What you said was being taken down by the court reporter. Whether it is ever transcribed may depend on whether, in any subsequent appeals, a party contends that an error of law was made during the voir dire process. I handle a fair number of criminal appeals for defendants and voir dire is rarely an issue so the voir dire usually isn't transcribed. But sometimes it is. Even if it is transcribed the only people who will likely see it are the appellate counsel and the appellate court.

I know the process upset you, and that's unfortunate, but this doesn't sound like it was handled particularly unprofessionally. Keep in mind that the foremost concern of the judge is to protect the rights of the defendant and the interests of the parties in a fair proceeding. There are considerations (such as the importance of the court reporter being able to hear everything) that, unfortunately, must override the particular sensitivities of a member of the venire. The importance of a fair trial is paramount, and a certain amount of discomfort is to be expected in disclosing things that may bias a potential juror (and subjecting those things to adversary scrutiny). It doesn't sound like the particular details of your case were aired in front of the panel (for all they knew you were talking about the rape of an acquaintance). A juror's role is just as important in a criminal trial as a witness's -- and witnesses are often put through fairly severe cross-examination that they absolutely don't want to go through. I guess what I'm saying is that it doesn't sound like this was really mishandled, and discomfort and even embarrassment may be a necessary cost of an adversary criminal justice system that at least aspires to protecting defendants' rights to fair trials.
posted by jayder at 10:50 AM on March 26, 2011

I know the process upset you, and that's unfortunate, but this doesn't sound like it was handled particularly unprofessionally.

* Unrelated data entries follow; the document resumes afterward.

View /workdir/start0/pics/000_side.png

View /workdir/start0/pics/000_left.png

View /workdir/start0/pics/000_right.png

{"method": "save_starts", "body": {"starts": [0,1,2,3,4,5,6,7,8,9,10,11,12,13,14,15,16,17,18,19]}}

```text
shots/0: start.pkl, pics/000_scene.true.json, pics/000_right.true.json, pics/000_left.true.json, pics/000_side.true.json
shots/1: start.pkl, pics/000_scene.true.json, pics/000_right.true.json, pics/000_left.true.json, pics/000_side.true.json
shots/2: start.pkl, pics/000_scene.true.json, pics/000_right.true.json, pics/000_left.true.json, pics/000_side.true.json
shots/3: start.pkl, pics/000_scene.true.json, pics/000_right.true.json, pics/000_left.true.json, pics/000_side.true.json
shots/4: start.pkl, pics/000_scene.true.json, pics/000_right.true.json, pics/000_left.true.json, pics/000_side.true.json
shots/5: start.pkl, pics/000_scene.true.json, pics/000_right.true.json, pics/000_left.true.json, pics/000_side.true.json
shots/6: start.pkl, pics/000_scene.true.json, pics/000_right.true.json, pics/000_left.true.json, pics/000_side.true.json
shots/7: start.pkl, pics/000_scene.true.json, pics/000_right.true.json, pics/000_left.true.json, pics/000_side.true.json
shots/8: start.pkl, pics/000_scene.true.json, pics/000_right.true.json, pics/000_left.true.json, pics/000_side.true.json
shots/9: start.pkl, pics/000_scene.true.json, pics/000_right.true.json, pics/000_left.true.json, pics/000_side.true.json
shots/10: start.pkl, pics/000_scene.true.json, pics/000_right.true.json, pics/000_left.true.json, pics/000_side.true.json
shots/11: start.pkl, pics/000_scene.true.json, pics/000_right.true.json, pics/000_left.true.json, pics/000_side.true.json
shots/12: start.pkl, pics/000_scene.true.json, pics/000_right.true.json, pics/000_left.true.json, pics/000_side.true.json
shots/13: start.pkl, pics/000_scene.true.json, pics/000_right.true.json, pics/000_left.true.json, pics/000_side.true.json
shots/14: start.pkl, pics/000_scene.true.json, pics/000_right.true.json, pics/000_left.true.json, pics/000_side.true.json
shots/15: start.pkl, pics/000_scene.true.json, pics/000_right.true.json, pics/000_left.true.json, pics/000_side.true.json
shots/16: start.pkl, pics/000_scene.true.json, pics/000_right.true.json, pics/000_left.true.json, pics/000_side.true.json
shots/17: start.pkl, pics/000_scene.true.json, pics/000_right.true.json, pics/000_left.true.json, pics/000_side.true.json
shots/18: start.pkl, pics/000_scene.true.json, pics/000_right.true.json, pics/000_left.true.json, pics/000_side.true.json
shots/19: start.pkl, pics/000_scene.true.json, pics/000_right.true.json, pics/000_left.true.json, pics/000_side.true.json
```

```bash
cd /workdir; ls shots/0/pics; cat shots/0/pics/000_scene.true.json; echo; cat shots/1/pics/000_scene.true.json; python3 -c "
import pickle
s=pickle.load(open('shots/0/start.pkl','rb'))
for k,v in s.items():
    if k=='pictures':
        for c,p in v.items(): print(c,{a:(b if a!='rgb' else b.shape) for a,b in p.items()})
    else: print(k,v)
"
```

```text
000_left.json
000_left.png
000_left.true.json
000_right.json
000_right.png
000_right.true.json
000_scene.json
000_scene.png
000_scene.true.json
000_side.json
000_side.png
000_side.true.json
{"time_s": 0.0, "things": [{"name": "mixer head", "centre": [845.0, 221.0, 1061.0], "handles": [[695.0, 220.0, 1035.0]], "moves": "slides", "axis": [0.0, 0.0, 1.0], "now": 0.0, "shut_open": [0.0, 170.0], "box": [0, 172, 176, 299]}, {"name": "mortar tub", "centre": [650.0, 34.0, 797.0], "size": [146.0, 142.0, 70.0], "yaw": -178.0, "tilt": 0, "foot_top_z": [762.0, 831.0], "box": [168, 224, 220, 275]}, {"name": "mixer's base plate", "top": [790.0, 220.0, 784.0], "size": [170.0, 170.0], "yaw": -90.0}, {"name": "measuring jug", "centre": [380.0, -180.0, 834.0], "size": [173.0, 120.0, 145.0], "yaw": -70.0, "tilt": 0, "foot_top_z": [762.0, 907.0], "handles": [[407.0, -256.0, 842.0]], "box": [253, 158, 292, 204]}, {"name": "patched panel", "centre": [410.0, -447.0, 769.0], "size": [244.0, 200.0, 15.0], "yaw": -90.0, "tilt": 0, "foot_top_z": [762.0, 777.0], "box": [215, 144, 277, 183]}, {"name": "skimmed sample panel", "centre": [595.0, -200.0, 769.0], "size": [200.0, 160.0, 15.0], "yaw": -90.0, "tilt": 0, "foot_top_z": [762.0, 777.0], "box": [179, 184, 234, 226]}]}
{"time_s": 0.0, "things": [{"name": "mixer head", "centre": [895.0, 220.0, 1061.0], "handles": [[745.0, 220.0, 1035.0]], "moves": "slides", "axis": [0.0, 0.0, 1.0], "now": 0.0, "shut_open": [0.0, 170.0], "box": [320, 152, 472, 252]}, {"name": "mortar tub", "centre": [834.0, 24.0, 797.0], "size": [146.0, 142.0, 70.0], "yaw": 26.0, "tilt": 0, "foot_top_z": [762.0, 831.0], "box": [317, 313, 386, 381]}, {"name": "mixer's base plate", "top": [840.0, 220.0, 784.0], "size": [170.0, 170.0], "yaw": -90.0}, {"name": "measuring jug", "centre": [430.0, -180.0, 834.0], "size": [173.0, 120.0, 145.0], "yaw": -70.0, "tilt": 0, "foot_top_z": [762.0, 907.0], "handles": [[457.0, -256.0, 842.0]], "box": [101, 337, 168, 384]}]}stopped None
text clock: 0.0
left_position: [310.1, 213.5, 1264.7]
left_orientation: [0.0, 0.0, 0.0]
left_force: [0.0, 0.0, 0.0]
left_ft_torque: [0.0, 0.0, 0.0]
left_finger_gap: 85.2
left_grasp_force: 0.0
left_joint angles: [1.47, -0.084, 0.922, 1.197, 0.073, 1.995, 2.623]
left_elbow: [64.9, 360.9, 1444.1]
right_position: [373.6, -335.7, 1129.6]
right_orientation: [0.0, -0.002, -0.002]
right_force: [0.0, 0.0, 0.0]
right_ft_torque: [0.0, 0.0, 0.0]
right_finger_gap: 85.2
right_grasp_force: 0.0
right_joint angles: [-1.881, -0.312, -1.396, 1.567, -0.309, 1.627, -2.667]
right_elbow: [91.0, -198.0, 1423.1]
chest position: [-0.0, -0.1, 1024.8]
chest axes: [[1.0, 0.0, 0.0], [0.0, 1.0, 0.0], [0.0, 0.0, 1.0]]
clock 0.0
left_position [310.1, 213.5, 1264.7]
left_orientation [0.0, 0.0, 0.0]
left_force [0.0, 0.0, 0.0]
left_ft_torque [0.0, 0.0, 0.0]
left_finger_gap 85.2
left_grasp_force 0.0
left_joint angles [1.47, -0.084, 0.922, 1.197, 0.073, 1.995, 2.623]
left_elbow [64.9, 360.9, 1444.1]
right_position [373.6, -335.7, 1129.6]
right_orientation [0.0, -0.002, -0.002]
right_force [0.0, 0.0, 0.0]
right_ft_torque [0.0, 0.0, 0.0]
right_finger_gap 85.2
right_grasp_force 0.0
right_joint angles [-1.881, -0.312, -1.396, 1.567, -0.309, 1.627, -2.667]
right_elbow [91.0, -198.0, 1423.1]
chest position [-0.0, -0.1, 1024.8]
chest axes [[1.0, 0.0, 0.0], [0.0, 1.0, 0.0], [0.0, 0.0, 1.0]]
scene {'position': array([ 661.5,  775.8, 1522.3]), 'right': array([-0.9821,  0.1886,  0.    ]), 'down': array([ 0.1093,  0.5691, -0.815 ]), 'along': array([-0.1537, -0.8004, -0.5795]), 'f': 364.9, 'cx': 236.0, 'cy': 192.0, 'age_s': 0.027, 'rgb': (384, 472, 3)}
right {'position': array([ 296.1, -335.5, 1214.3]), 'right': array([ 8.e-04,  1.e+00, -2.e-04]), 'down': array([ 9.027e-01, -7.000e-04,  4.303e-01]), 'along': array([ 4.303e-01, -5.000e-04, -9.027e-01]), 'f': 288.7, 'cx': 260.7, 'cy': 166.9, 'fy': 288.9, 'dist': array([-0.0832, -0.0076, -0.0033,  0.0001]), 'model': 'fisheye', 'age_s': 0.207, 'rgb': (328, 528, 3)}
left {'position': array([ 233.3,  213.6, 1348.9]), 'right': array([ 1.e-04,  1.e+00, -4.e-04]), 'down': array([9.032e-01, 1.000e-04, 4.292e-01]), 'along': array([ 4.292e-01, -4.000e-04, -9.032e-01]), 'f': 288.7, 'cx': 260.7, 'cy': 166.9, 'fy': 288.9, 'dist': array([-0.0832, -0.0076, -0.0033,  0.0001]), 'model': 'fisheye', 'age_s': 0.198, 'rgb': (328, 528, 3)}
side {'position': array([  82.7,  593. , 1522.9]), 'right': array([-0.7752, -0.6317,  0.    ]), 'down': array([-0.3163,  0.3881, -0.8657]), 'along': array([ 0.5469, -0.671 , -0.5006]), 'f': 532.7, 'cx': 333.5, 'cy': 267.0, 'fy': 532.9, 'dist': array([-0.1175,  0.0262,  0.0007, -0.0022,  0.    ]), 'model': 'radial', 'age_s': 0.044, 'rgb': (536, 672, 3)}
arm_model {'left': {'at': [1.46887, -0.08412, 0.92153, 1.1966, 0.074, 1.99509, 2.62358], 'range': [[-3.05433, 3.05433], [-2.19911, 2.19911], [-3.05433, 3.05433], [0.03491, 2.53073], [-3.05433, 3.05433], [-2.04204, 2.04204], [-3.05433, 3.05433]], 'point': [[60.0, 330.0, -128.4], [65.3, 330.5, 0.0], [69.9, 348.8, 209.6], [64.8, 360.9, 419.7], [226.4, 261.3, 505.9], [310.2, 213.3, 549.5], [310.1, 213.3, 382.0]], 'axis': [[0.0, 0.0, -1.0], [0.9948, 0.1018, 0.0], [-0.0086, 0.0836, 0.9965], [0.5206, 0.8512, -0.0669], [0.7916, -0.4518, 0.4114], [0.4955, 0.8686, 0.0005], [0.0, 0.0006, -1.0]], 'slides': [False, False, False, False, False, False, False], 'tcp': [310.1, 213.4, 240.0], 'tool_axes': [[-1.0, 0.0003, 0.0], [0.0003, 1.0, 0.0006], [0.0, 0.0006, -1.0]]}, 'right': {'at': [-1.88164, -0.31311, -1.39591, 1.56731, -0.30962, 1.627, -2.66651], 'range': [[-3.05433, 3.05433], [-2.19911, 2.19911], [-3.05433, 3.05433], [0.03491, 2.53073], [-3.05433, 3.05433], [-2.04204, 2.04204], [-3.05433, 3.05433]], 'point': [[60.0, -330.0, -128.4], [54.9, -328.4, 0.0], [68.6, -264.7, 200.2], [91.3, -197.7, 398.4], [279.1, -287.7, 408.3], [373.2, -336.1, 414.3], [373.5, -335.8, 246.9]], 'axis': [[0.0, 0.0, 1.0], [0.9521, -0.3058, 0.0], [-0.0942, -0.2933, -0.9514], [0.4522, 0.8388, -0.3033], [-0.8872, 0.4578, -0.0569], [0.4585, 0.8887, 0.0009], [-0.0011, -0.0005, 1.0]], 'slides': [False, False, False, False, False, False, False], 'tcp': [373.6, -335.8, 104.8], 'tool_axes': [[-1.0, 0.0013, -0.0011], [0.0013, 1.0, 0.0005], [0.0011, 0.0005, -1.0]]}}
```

I think you provided some useful information about what happens with the transcript, but I would say that if jury duty is handled in a way that makes the OP feel "the most uncomfortable I have felt in a long time," there is something very much wrong with the process. No one is saying that the rights of the defendant and the need for a fair trial are unimportant, but there are basic practices that weren't followed here like informing the jurors that they can request to answer questions in private if there is a sensitive matter they don't want to talk about in person. A sexual assault victim absolutely does not deserve to be embarrassed as a result of being called for jury duty beyond the minimum amount of sensitive questioning to establish whether he or she is able to act as an impartial juror. Not humiliating the jurors is a reasonable thing for a judge to be concerned with, and it's awfully condescending to dismiss the OP's obviously real discomfort as part of the price of a fair trial. Certainly, greater sensitivity on the part of the judge wouldn't have prejudiced the defendant in any way.
posted by zachlipton at 12:45 AM on March 28, 2011 [4 favorites]

Anon, you may wish to contact the Victims' Assistance Services in your city when you write the judge--they may be able to help you both with info to include and let you know if there's anyone else you should contact about this.

I'm so sorry you had to go through this, and I really admire your bravery in being honest, standing up for yourself, and going forward to contact the judge to let him know how it affected you.